Arthur Fobare Ranney (February 17, 1889 – April 22, 1970) was a co-founder of the American Professional Football Association (later renamed the National Football League in 1922), as an owner of the Akron Pros, one of the league's charter teams. The Pros were renamed the Akron Indians in 1926.

==Purchasing the Indians==
In 1920, Ranney was a local businessman in Akron, Ohio, as well as an ex-football player for the University of Akron. After experiencing financial losses from 1912 to 1919, the Akron Indians, of the "Ohio League", was sold to Ranney and Frank Nied, a local cigar store owner. The 1919 Indians finished the season 5–5–0 and suffered financial losses, despite the presence of one of the country's best breakaway runners, Fritz Pollard. As the team's new owners, Ranney and Neid dropped the Indian moniker and adopted a new name, the "Akron Pros," hoping to inspire better results or at least better attendance.

==Founding of the NFL==
Ranney and Neid attended the August 20, 1920, and September 17, 1920, meetings, at Ralph Hay's Hupmobile dealership, which established the NFL. The original copy of the minutes for the September 17, 1920, league meeting were recorded on a piece of Akron Pros stationary by Ranney. He was then elected secretary and treasurer of the league.

==1920 Championship==
The Pros won the very first APFA/NFL championship. In April 1921, the league voted to award the title and the Brunswick-Balke Collender Cup to Akron on the basis of having an undefeated record and allowing only 7 points in 9 games. the decision was protested by the Decatur Staleys and the Buffalo All-Americans, who had tied Akron during the season. Neid and Ranney picked up the trophy and, according to league records, gave congratulatory speeches.

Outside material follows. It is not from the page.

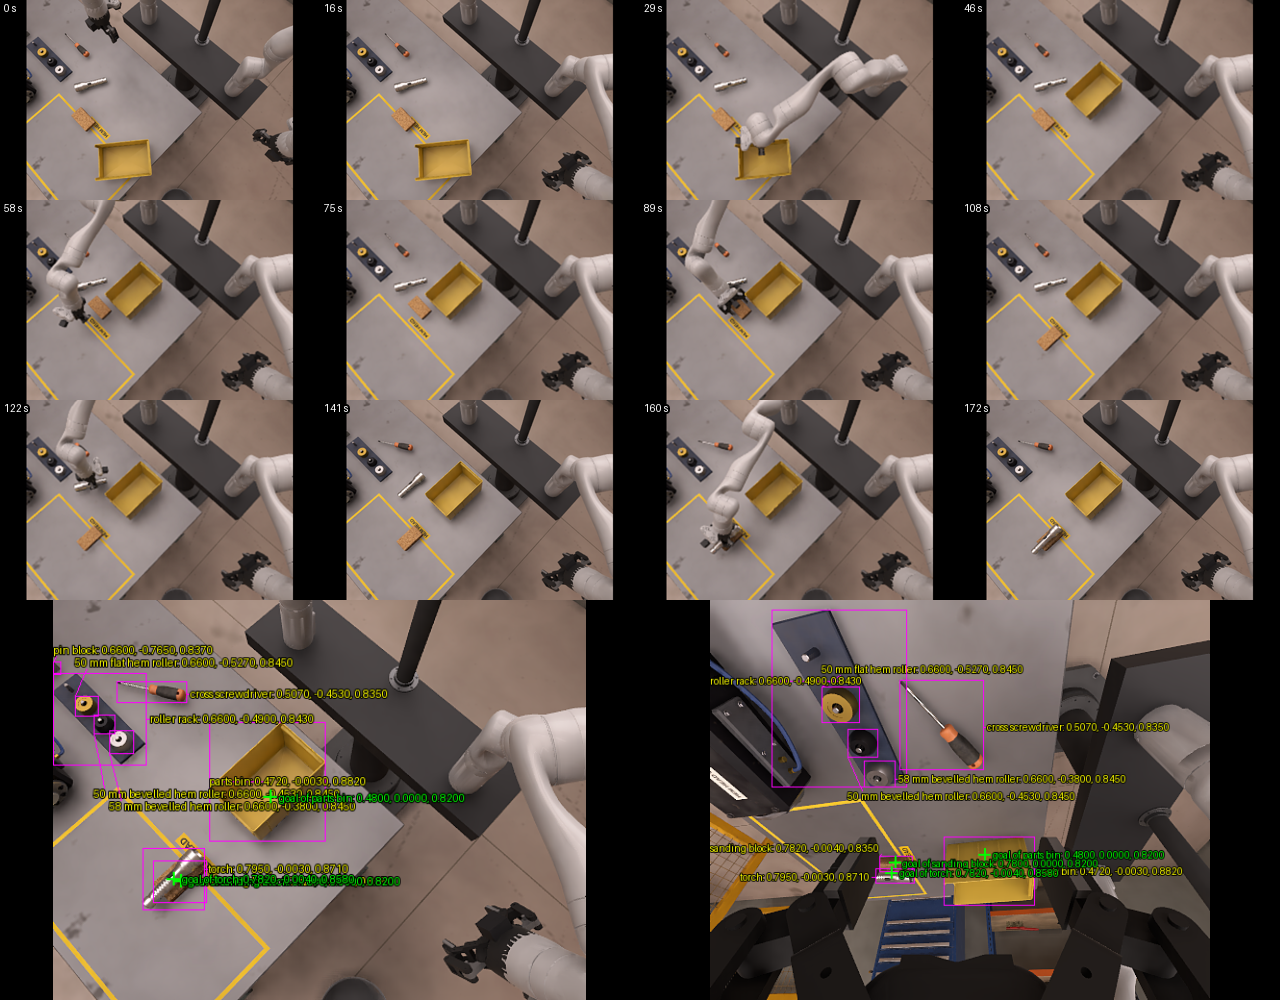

After a third-place finish in 1921, the Pros began to decline. In 1926, their name was changed back to the Indians, but that didn't help. Neid coached the team for six games that ended in a 1–3–2 record. Due to financial issues, Neid and Ranney suspended team operations in 1927 and surrendered the franchise the following year.

==Race and the NFL==
In the 1940s, Fritz Pollard allegeded that several of the owners attempted to raise the issue of a color barrier in pro football. According to Pollard, Doc Young of the Hammond Pros as well as Akron's Neid and Ranney refused to allow the discussion to take place. They could not understand why a player could not be considered a player without his color being brought into account.

Pollard also stated that Neid and Ranney befriended him and feared for his safety as an African-American. Neid and Ranney also made Pollard the first African-American coach in the NFL.

==Later life==
Ranney later lived in Summit County, Ohio, where he was the county engineer. He later retired to Florida, where he died in Volusia County on April 22, 1970. He was buried in Daytona Beach, Florida.